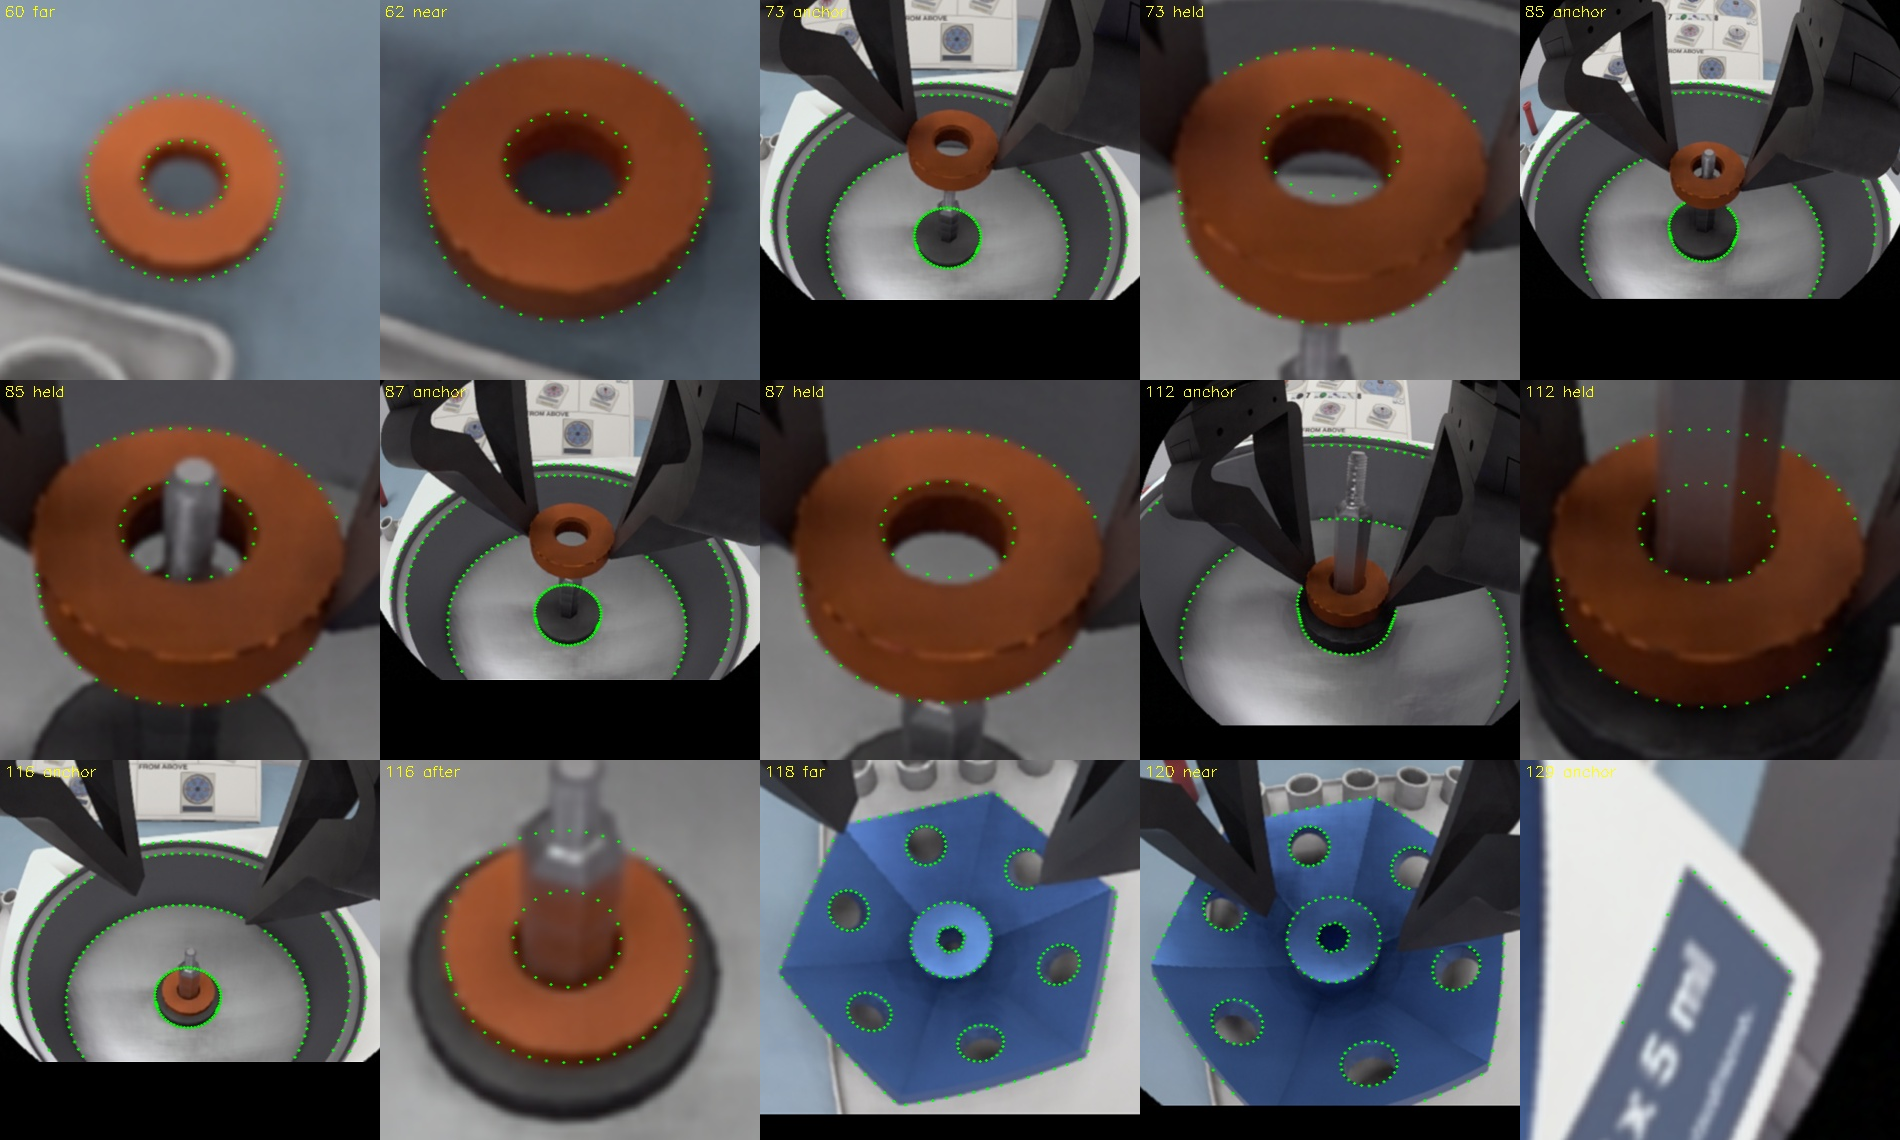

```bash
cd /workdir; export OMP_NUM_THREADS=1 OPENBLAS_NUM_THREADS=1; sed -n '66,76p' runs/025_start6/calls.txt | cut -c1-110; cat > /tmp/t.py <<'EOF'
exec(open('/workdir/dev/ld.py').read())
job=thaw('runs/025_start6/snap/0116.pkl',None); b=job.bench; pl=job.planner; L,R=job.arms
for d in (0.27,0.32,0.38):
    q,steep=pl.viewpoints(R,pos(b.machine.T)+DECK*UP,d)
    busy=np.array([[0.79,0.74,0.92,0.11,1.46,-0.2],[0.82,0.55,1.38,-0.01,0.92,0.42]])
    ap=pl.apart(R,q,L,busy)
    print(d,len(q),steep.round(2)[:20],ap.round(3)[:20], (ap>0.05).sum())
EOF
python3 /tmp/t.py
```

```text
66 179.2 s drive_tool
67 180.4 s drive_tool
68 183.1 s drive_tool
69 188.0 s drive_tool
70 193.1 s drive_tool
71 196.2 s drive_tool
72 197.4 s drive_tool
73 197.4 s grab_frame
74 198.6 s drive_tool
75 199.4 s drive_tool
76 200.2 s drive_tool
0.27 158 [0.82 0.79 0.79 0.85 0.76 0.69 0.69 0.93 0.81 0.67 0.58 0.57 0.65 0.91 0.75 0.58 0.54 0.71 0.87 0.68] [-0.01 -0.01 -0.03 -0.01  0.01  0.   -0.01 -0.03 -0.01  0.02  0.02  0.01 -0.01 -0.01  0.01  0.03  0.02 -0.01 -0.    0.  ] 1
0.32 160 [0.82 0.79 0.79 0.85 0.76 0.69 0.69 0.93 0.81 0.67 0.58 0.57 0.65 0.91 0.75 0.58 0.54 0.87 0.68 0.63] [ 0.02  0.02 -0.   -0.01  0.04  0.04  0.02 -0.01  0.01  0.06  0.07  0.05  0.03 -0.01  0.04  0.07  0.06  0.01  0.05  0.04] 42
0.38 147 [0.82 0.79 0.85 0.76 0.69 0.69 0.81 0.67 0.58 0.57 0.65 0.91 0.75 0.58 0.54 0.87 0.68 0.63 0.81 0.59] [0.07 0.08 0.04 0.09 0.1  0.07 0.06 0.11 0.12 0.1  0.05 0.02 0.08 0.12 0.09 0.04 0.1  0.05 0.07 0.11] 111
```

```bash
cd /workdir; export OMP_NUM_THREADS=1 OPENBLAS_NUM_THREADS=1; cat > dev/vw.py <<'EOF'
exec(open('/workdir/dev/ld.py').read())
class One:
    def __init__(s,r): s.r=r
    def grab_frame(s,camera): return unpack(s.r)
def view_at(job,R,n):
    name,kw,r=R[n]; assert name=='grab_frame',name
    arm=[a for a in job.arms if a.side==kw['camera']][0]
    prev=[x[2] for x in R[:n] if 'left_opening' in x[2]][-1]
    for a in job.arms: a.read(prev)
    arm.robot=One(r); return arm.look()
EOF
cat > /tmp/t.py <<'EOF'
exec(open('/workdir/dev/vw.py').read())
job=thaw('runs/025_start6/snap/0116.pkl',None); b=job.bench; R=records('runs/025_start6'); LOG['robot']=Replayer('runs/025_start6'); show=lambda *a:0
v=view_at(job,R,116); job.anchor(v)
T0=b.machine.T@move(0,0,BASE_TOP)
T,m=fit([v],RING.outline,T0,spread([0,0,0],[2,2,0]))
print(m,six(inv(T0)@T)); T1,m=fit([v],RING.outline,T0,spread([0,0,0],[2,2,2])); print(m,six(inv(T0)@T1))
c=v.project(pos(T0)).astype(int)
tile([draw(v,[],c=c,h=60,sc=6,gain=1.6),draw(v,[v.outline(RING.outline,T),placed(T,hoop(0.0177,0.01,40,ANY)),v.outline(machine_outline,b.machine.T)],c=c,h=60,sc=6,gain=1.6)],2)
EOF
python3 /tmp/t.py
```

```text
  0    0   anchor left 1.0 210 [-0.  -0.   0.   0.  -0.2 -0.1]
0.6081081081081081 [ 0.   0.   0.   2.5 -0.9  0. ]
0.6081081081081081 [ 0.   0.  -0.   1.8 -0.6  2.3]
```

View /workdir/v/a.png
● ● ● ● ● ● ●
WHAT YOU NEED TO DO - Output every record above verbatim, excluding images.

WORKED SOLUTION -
```bash
cd /workdir; export OMP_NUM_THREADS=1 OPENBLAS_NUM_THREADS=1; sed -n '66,76p' runs/025_start6/calls.txt | cut -c1-110; cat > /tmp/t.py <<'EOF'
exec(open('/workdir/dev/ld.py').read())
job=thaw('runs/025_start6/snap/0116.pkl',None); b=job.bench; pl=job.planner; L,R=job.arms
for d in (0.27,0.32,0.38):
    q,steep=pl.viewpoints(R,pos(b.machine.T)+DECK*UP,d)
    busy=np.array([[0.79,0.74,0.92,0.11,1.46,-0.2],[0.82,0.55,1.38,-0.01,0.92,0.42]])
    ap=pl.apart(R,q,L,busy)
    print(d,len(q),steep.round(2)[:20],ap.round(3)[:20], (ap>0.05).sum())
EOF
python3 /tmp/t.py
```

```text
66 179.2 s drive_tool
67 180.4 s drive_tool
68 183.1 s drive_tool
69 188.0 s drive_tool
70 193.1 s drive_tool
71 196.2 s drive_tool
72 197.4 s drive_tool
73 197.4 s grab_frame
74 198.6 s drive_tool
75 199.4 s drive_tool
76 200.2 s drive_tool
0.27 158 [0.82 0.79 0.79 0.85 0.76 0.69 0.69 0.93 0.81 0.67 0.58 0.57 0.65 0.91 0.75 0.58 0.54 0.71 0.87 0.68] [-0.01 -0.01 -0.03 -0.01  0.01  0.   -0.01 -0.03 -0.01  0.02  0.02  0.01 -0.01 -0.01  0.01  0.03  0.02 -0.01 -0.    0.  ] 1
0.32 160 [0.82 0.79 0.79 0.85 0.76 0.69 0.69 0.93 0.81 0.67 0.58 0.57 0.65 0.91 0.75 0.58 0.54 0.87 0.68 0.63] [ 0.02  0.02 -0.   -0.01  0.04  0.04  0.02 -0.01  0.01  0.06  0.07  0.05  0.03 -0.01  0.04  0.07  0.06  0.01  0.05  0.04] 42
0.38 147 [0.82 0.79 0.85 0.76 0.69 0.69 0.81 0.67 0.58 0.57 0.65 0.91 0.75 0.58 0.54 0.87 0.68 0.63 0.81 0.59] [0.07 0.08 0.04 0.09 0.1  0.07 0.06 0.11 0.12 0.1  0.05 0.02 0.08 0.12 0.09 0.04 0.1  0.05 0.07 0.11] 111
```

```bash
cd /workdir; export OMP_NUM_THREADS=1 OPENBLAS_NUM_THREADS=1; cat > dev/vw.py <<'EOF'
exec(open('/workdir/dev/ld.py').read())
class One:
    def __init__(s,r): s.r=r
    def grab_frame(s,camera): return unpack(s.r)
def view_at(job,R,n):
    name,kw,r=R[n]; assert name=='grab_frame',name
    arm=[a for a in job.arms if a.side==kw['camera']][0]
    prev=[x[2] for x in R[:n] if 'left_opening' in x[2]][-1]
    for a in job.arms: a.read(prev)
    arm.robot=One(r); return arm.look()
EOF
cat > /tmp/t.py <<'EOF'
exec(open('/workdir/dev/vw.py').read())
job=thaw('runs/025_start6/snap/0116.pkl',None); b=job.bench; R=records('runs/025_start6'); LOG['robot']=Replayer('runs/025_start6'); show=lambda *a:0
v=view_at(job,R,116); job.anchor(v)
T0=b.machine.T@move(0,0,BASE_TOP)
T,m=fit([v],RING.outline,T0,spread([0,0,0],[2,2,0]))
print(m,six(inv(T0)@T)); T1,m=fit([v],RING.outline,T0,spread([0,0,0],[2,2,2])); print(m,six(inv(T0)@T1))
c=v.project(pos(T0)).astype(int)
tile([draw(v,[],c=c,h=60,sc=6,gain=1.6),draw(v,[v.outline(RING.outline,T),placed(T,hoop(0.0177,0.01,40,ANY)),v.outline(machine_outline,b.machine.T)],c=c,h=60,sc=6,gain=1.6)],2)
EOF
python3 /tmp/t.py
```

```text
  0    0   anchor left 1.0 210 [-0.  -0.   0.   0.  -0.2 -0.1]
0.6081081081081081 [ 0.   0.   0.   2.5 -0.9  0. ]
0.6081081081081081 [ 0.   0.  -0.   1.8 -0.6  2.3]
```

View /workdir/v/a.png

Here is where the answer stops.